Remember natural gas? It was going to take us to the Promised Land. For 30 years after its discovery near Sable Island, a half-dozen premiers drooled at the thought of cutting the ribbon when the pipeline made landfall. A law for the “orderly development” of a gas system was passed in 1997 and grand speeches were made.
By the time it came in 2000, it was so tarnished by our muddled politics that then-premier John Hamm never even showed up for the ribbon-cutting.
It got worse. Heritage Gas, a subsidiary of the Alberta company AltaGas, has been allowed to cherry-pick the profitable projects — Dal, Nova Scotia Power, hospitals and other big institutions — while starving out the good stuff from a public policy point of view: the HRM domestic market. As a regulated monopoly, HG has an even sweeter deal than Nova Scotia Power, which we complain about incessantly — 11 per cent return (13 per cent for most of the last 10 years) and a usurious 7.25 per cent allowed on borrowing costs, when rates are almost nothing. All of this on the stretched premise that HG needs a “risk premium.” Under these terms, hooking up HRM is simply not profitable enough.
The upshot is that we’re the most backward jurisdiction in North America for delivering to the domestic market.
Sez who? Let me introduce a couple of Dalhousie University experts who have trouble keeping their professorial cool these days. Their starting question is: Why can’t I and others get our houses hooked up with natural gas 100 metres from the Dal main line? Their blood pressure rose when the province lately announced a program of trucking compressed natural gas far and wide. If you can truck it all over, they ask, why not 100 metres away?
One is Peter Allen, professor of mechanical engineering, specializing in energy supply, utilization, conversion and conservation, plus solar energy. He has also worked for several big energy companies. “I travel the world and investigate the energy situation wherever I travel,” he says. “Nova Scotia is the only jurisdiction on the planet where we have gas transmission lines and negligible delivery of gas within a stone’s throw of the lines.”
HG has a paltry 3,700 homes hooked up in HRM, out of a potential of over 100,000. HG’s website is cheery about inviting people to hook up. But the zone of access has only 10,000 homes and even within that, you can’t just hook up. You have to convince enough of your neighbours to do the same on the hope that you can meet HG’s profitability criteria — not company-wide, but as applies to your specific neigbourhood.

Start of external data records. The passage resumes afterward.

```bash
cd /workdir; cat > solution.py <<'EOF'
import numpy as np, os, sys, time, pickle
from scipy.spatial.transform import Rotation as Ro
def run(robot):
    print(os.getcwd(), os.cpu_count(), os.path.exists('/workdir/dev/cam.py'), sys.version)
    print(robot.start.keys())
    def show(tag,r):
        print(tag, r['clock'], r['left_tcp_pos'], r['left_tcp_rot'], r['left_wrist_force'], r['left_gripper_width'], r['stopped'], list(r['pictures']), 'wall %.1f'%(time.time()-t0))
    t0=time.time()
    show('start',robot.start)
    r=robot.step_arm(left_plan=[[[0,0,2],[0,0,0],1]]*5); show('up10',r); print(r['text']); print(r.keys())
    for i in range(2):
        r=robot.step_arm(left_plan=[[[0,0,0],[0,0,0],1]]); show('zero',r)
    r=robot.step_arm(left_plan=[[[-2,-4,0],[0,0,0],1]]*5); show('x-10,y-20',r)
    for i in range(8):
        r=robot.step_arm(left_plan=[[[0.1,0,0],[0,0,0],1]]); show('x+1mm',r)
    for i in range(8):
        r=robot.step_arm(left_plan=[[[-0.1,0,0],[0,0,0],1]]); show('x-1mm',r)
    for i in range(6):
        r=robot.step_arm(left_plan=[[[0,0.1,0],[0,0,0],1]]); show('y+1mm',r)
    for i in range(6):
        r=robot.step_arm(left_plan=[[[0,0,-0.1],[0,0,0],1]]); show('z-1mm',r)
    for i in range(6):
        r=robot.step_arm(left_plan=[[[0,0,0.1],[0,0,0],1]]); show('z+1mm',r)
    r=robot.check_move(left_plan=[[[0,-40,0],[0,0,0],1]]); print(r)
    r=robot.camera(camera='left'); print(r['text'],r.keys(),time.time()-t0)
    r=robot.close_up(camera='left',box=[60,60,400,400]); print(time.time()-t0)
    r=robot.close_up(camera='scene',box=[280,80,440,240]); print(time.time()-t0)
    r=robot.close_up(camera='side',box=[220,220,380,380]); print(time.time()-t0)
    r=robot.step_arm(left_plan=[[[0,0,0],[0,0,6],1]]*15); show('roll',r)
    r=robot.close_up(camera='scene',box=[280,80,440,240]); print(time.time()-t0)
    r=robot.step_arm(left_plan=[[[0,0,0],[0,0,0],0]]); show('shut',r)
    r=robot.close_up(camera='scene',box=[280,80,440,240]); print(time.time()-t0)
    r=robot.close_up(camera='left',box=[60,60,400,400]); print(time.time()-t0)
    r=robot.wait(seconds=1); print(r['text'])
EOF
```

Michael Poulton is a retired prof of urban economics. He’s had a response from Energy Minister Charlie Parker, who points out that most people with access to natural gas “choose not to convert” and that the investment to widen the system won’t generate the revenue to fund it.
How in blazes, then, does New England manage to be hooking up like crazy, with our gas to boot? (One in 31 homes there hooked up since Sable gas came ashore; here, one in 250.) How is New Brunswick way ahead, again with our gas? How did penetration in available markets reach 70 per cent in the four Western provinces and Ontario?
Maybe it just hasn’t been explained. According to the profs, a home that costs $2,100 to heat would cost $800 with gas at present prices. With North America awash in the stuff — including Deep Panuke ready to come on — and oil prices rising, this is a deal. And gas can be used to heat domestic hot water, cook and dry clothes at a fraction of the cost of electricity.
What’s absent in this policy void, says Allen, is awareness of the large benefits, both private and public: no more oil tank replacements, for example; fewer costly oil spills; huge conservation of electricity, oil and coal; and very significantly, a large reduction of CO2 (gas generates 60 per cent of the CO2 that oil does).
While others prepared for our gas, he adds, we prepared nothing. We’ve built hundreds of kilometres of streets and roads without a plan when laying down pipe would have been cheap; replaced possibly tens of thousands of boilers, furnaces, etc., that could have been converted.
The Utility and Review Board decides on all this. It had this dumped in its lap and was not prepared, says Poulton, as we continue to use the regulator as a political dumping ground. It did the usual thing, he says — got some consultants who, naturally, endorsed the status quo.
What we have is a huge policy failure going back two decades — one that’s as much the fault of HRM as the province. The NDP just picked it up and did nothing with it. Driving this forward, as everybody else has done, would be huge.